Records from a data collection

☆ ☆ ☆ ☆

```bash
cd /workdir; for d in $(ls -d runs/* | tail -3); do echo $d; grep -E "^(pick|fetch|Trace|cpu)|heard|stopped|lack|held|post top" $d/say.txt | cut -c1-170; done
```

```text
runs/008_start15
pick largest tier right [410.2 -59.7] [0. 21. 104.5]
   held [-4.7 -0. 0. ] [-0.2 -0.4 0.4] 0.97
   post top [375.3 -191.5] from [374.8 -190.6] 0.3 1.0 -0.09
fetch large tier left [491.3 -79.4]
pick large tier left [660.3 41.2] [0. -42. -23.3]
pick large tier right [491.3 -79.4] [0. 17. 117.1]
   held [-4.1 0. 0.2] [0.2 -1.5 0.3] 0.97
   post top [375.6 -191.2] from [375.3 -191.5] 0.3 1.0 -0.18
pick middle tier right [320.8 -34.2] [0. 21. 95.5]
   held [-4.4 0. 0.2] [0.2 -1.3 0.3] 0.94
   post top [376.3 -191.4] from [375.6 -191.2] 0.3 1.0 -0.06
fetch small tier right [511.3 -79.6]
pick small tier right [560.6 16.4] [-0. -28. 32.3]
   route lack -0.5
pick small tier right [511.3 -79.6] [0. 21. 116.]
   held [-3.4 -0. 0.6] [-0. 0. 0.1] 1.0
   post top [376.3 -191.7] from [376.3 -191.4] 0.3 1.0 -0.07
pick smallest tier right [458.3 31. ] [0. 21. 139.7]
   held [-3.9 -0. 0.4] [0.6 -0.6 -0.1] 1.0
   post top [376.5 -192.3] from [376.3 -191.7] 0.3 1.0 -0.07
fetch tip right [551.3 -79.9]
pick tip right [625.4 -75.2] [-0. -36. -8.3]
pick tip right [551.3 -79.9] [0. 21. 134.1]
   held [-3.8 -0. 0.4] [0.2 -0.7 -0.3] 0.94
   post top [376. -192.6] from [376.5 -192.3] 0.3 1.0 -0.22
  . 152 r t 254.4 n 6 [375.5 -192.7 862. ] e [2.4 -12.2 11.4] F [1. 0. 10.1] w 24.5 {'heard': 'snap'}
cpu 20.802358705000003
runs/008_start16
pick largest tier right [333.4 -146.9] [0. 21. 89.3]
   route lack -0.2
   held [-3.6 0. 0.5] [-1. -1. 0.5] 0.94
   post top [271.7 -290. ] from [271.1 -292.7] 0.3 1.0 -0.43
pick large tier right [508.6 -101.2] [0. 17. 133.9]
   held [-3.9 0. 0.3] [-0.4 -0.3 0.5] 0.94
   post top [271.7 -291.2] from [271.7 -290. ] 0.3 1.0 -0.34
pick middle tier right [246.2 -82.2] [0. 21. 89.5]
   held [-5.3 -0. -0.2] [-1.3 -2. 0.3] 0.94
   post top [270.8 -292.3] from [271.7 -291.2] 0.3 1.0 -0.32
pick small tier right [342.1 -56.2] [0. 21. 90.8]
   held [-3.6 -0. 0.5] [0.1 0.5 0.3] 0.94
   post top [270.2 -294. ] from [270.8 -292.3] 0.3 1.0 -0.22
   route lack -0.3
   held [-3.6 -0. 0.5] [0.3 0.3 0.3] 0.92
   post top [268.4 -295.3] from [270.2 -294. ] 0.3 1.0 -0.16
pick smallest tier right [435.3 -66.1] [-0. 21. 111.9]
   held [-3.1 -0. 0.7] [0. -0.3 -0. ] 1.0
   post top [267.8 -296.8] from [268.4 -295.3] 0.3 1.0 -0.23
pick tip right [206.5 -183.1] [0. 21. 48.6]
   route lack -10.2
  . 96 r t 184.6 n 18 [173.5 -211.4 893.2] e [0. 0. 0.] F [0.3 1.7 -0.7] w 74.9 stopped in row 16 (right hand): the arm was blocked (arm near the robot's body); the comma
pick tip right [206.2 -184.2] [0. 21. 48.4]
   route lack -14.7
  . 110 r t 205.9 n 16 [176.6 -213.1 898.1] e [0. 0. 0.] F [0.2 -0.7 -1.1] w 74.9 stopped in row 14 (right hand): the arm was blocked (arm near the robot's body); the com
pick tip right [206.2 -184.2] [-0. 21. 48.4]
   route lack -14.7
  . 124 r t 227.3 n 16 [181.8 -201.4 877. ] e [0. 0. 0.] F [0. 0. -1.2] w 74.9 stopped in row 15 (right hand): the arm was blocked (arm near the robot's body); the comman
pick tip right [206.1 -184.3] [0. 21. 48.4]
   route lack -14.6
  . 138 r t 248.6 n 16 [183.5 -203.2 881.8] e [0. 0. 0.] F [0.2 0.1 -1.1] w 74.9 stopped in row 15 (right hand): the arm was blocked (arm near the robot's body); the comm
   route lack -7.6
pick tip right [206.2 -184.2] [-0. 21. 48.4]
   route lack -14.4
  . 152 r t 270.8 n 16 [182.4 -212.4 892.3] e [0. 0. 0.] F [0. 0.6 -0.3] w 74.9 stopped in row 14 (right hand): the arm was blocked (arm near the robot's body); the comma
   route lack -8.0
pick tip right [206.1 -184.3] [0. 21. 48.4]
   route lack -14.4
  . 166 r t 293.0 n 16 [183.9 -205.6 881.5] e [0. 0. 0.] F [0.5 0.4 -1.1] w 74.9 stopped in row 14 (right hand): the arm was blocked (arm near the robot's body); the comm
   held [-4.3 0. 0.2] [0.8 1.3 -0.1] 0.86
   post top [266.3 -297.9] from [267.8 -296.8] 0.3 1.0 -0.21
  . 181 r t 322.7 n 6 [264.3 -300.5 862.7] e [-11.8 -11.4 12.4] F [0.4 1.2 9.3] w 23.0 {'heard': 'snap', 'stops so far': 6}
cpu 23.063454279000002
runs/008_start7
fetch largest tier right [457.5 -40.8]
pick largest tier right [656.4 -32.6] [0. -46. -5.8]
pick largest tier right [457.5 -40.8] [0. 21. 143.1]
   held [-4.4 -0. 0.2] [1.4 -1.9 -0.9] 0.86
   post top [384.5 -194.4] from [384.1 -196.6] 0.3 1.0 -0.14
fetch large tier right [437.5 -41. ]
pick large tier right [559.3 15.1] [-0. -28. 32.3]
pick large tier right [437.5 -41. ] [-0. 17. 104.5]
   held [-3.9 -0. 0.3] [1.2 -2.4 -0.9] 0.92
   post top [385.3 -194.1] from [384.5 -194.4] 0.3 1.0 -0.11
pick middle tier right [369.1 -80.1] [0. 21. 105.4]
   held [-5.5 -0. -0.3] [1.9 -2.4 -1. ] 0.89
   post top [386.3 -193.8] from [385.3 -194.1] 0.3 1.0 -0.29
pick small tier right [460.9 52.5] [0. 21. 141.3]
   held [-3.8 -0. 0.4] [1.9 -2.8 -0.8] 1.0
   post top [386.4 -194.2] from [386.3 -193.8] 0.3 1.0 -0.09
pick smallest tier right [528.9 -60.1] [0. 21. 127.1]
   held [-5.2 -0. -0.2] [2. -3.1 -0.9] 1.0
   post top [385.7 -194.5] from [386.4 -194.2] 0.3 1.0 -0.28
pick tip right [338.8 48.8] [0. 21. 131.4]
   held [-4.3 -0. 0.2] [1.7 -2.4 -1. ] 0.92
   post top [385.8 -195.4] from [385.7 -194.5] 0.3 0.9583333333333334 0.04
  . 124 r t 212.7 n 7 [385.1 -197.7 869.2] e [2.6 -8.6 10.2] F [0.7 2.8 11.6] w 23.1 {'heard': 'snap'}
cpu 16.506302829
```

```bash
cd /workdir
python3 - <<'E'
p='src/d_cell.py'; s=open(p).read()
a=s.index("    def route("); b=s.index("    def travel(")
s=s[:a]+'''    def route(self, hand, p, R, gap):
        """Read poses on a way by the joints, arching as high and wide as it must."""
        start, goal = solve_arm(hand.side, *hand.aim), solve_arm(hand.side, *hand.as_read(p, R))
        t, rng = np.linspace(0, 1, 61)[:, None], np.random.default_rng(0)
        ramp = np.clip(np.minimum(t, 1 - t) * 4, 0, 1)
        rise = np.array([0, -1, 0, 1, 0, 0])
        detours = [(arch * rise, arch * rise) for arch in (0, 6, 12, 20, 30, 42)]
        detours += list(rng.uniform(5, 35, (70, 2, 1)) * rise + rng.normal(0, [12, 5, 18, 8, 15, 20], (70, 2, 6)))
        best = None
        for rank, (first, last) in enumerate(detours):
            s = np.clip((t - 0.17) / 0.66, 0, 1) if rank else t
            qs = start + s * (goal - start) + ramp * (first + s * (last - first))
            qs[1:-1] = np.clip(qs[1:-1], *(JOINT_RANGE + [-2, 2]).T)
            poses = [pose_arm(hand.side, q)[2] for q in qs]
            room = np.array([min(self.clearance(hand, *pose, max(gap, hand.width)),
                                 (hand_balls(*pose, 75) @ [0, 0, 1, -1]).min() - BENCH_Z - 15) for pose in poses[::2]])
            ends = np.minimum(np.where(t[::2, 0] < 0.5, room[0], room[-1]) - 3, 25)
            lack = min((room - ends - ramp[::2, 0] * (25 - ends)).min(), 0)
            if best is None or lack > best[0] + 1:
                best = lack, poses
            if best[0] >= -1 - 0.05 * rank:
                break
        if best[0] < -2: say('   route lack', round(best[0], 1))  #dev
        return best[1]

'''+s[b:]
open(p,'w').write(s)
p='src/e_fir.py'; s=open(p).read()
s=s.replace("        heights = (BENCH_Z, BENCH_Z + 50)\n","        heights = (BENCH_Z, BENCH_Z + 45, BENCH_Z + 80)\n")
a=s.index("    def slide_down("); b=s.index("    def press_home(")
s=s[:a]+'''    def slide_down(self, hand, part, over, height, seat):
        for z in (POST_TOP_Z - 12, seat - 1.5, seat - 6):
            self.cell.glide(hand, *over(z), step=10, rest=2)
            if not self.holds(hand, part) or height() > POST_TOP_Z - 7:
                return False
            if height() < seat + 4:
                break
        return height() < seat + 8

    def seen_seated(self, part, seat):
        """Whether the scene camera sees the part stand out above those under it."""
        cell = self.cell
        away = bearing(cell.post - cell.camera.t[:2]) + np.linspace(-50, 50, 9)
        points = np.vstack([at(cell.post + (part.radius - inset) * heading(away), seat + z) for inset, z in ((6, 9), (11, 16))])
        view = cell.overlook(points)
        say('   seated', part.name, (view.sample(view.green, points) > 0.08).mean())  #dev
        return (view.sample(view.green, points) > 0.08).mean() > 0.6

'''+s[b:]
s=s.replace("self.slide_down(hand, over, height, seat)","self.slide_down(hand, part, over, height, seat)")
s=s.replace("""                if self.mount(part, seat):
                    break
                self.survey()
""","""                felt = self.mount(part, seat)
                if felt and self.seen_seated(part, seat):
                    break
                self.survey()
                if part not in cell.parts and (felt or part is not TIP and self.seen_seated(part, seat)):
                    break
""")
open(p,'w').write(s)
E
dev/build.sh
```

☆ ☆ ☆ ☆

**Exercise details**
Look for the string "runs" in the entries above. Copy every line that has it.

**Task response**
cd /workdir; for d in $(ls -d runs/* | tail -3); do echo $d; grep -E "^(pick|fetch|Trace|cpu)|heard|stopped|lack|held|post top" $d/say.txt | cut -c1-170; done
runs/008_start15
runs/008_start16
runs/008_start7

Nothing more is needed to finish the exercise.